Black Hat 2013: Researchers Demo How Smart TVs Can Watch You

Researchers Demo How Smart TVs Can Watch You
Researchers Demo How Smart TVs Can Watch You

"You can do whatever you want on a smart TV because it's just a regular PC", says Seungjin Lee, a researcher from Korea University. "So you could do hijacking, keylogging when the users are web surfing, (and) sniffing traffic."

In his talk Lee explained techniques that an attacker could use to gain and maintain persistent shell access to most smart TVs remotely or locally, and ways to leverage those to keep tabs on users through what most would view as an innocuous device. Meanwhile, Aaron Grattafiori and Josh Yavor of iSEC Partners offered a similar presentation that highlighted their findings that culminated in a number of vulnerabilities discovered in Samsung TVs, reported late last year and fixed by the manufacturer this year.

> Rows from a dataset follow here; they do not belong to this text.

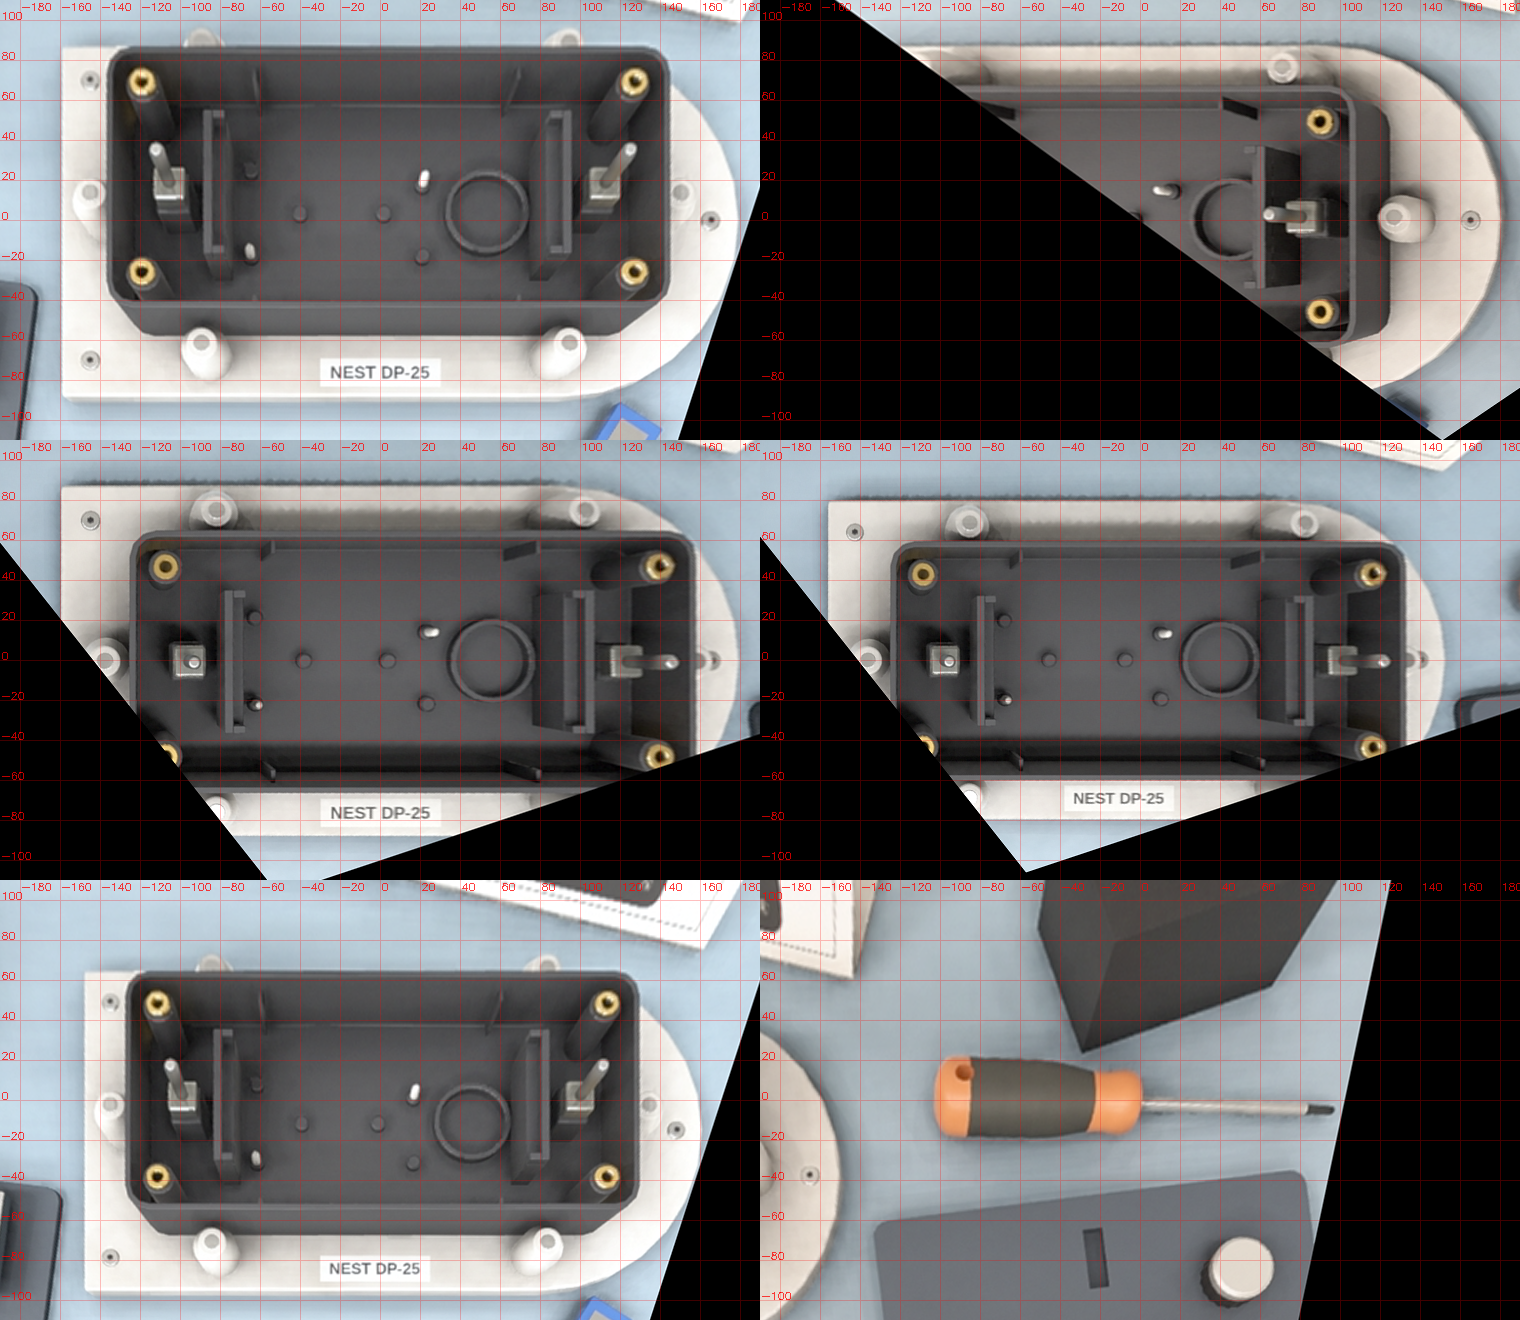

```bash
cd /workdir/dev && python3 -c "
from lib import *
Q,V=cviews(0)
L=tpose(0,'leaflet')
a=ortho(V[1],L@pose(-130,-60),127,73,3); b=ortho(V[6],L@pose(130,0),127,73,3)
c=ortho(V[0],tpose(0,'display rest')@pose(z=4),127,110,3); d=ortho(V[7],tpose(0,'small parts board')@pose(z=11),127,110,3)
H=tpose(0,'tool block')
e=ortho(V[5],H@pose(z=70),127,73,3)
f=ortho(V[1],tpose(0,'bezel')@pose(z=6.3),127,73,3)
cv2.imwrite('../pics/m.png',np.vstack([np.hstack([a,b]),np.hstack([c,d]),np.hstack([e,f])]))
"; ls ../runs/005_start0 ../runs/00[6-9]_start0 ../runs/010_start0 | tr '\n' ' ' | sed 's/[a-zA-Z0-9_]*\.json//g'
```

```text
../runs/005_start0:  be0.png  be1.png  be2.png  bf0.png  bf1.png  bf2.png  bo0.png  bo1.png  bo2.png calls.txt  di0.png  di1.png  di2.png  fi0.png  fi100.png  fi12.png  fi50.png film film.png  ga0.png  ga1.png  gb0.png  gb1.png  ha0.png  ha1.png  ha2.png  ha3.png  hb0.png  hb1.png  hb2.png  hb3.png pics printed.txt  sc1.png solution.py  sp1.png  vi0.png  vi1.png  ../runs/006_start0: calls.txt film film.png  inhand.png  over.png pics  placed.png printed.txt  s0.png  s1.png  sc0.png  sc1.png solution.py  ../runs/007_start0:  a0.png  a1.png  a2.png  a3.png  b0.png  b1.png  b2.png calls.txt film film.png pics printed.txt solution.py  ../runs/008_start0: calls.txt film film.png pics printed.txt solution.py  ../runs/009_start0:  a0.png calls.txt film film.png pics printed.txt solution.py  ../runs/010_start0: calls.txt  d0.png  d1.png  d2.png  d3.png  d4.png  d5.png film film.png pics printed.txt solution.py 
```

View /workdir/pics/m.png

The key finding that the duo discovered was that the apps running on Samsung TVs—and likely others—are web apps coming with all the same vulnerability baggage that traditional web applications bring.

"So this is JavaScript and this is loading the JavaScript app. This whole thing is a web app", said Grattafiori, senior security engineer, pointing to a demo screen showing a Samsung smart TV menu. "Those boxes, your menu when you move your mouse around, that's all DIVs. And a lot of those files are encrypted and decrypted at runtime."

According to the duo, many of the Samsung apps that they examined during their research were rife with common web vulnerabilities like cross-site scripting flaws that allowed for remote and arbitrary execution of code on the television. Many of the existing apps could also be manipulated for the force of evil. For example, a download API could be made to also upload content, giving an attacker the opportunity to upload any document on the TV, from online credentials to stored content like photos or other sensitive material.

Grattafiori believes that TV manufacturers have got to up their game with some kind of cross-platform security and to train their developers to securely code. In the meantime, consumers should be wary.

"Consider where you have the TV aimed - maybe your bed is not the best option”, he says. "Browse carefully and think about investing in sticky notes to stick over the camera."